9. Scenografia i Gadżety: W obu filmach czuć że to Gotham, gotyk i śnieg w jednym, brud i deszcz w drugim, moje dwa ulubione batmobile choć z przewagą klasyki, kostium delikatnie lepszy u Pattisona, głównie przez duży otwór na szczękę, batrang z symbolu na klatce i sterowany zdalnie batrang, znów ciężko wybrać, ale chyba dam delikatną przewagę The Batman. Znów remis 6:6.

10.Sceny akcji : Pościg Batmobilem za Pingwinem jest genialnie nakręcony, faktycznie wydaje się jakby gonił go jakiś potwór z silnikiem pod maską, ale również uwielbiam armię pingwinów które ruszają na Gotham.

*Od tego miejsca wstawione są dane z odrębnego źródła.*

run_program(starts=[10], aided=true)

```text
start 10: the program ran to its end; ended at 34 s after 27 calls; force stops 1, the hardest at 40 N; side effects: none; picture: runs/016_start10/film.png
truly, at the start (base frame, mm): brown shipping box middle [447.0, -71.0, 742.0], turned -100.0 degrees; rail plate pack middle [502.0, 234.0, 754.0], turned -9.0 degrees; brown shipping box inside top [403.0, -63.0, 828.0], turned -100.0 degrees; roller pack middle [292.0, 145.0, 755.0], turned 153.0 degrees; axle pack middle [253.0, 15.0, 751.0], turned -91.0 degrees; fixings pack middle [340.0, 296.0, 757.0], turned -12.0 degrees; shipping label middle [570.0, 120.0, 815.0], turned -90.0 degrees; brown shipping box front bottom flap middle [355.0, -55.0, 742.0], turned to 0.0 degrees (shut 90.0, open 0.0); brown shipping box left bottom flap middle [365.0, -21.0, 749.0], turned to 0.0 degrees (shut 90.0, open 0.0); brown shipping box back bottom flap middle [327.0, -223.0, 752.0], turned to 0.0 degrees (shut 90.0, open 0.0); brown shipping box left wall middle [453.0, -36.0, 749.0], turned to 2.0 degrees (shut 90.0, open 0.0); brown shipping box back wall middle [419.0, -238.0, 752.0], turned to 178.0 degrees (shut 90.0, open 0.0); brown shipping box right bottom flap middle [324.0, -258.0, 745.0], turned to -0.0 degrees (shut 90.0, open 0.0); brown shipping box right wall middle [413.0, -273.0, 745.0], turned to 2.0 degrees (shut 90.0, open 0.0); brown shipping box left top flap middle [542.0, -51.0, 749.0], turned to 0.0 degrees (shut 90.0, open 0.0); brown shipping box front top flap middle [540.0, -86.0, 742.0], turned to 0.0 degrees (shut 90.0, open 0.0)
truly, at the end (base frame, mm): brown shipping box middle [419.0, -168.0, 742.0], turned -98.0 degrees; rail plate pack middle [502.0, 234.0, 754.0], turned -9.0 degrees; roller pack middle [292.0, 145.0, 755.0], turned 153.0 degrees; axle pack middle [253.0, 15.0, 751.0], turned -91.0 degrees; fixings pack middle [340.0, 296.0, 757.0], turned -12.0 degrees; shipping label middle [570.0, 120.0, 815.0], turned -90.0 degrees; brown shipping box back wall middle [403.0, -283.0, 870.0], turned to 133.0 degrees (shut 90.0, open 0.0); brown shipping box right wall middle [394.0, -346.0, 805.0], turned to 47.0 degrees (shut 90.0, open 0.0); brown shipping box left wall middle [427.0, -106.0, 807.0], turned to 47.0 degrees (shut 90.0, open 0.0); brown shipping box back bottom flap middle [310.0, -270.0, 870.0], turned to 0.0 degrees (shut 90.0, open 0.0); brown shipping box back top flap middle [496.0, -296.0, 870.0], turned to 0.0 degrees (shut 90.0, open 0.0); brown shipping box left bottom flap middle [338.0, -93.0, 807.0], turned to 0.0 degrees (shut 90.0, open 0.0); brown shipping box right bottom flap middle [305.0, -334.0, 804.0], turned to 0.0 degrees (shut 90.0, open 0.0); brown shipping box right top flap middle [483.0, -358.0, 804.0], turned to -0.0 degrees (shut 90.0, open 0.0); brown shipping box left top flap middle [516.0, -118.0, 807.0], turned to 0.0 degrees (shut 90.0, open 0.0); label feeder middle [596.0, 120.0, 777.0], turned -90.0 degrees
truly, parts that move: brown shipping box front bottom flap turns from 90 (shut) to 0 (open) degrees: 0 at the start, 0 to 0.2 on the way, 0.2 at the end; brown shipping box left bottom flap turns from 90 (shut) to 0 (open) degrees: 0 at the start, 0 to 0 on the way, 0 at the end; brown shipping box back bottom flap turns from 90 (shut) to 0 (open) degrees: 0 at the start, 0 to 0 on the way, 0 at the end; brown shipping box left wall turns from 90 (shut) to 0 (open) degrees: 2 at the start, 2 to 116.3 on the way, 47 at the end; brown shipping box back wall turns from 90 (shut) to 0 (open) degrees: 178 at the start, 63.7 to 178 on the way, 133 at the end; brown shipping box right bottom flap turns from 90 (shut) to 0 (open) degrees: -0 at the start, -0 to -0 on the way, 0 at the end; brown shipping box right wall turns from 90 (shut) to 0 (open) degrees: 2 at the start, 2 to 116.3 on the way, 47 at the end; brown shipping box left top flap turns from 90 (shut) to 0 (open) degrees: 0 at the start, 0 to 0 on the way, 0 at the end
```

Długo można by wymieniać np walkę na dachu Catwoman vs Batman zakończoną kocim pocałunkiem pod jemiołą czy końcową walkę w The Batman gdzie używa on adrenaliny (a może Venomu) by dać radę jeszcze wstać. Znów muszę dać remis, to ciężki pojedynek. 7:7

11.Klimat i ogólne odczucie: Oba filmy są bardzo dobre i przyjemnie się do nich wraca, dlatego wyszedł mi remis przez dłuższą część tego porównania, ale całokształt i ogólne odczucie karze mi dać finałowy punkt dla The Batman głównie za to że właśnie za taki rodzaj historii najbardziej lubię postać Batmana, zawsze najbardziej interesował mnie jako detektyw, a dopiero potem jako super bohater, choć Returns też ma aspekty detektywistyczne jak np odnalezienie przeszłości Pingwina itp to są one pokazane szczątkowo, zaś w The Batman są to szczegóły na których reżyser ewidentnie się skupia, więc po ciężkim boju daje ostatni punkt The Batman 8:7.
Codziennie nie wypada mój dzień, niezmiennie chce wyjść z mroku lecz mrok nie chce wyjść ze mnie...

Juby

#14
Cytat: MJ w 08 Maj  2023, 23:33:588. (...) 6:5 dla Returns.

9. (...) Znów remis 6:6.
Chyba wkradł ci się tu jakiś błąd.

Jeśli nikt więcej nie porówna tu ze sobą powyższych dwóch filmów do końca tygodnia, proponuję aby teraz ktoś inny zasugerował kolejny pojedynek.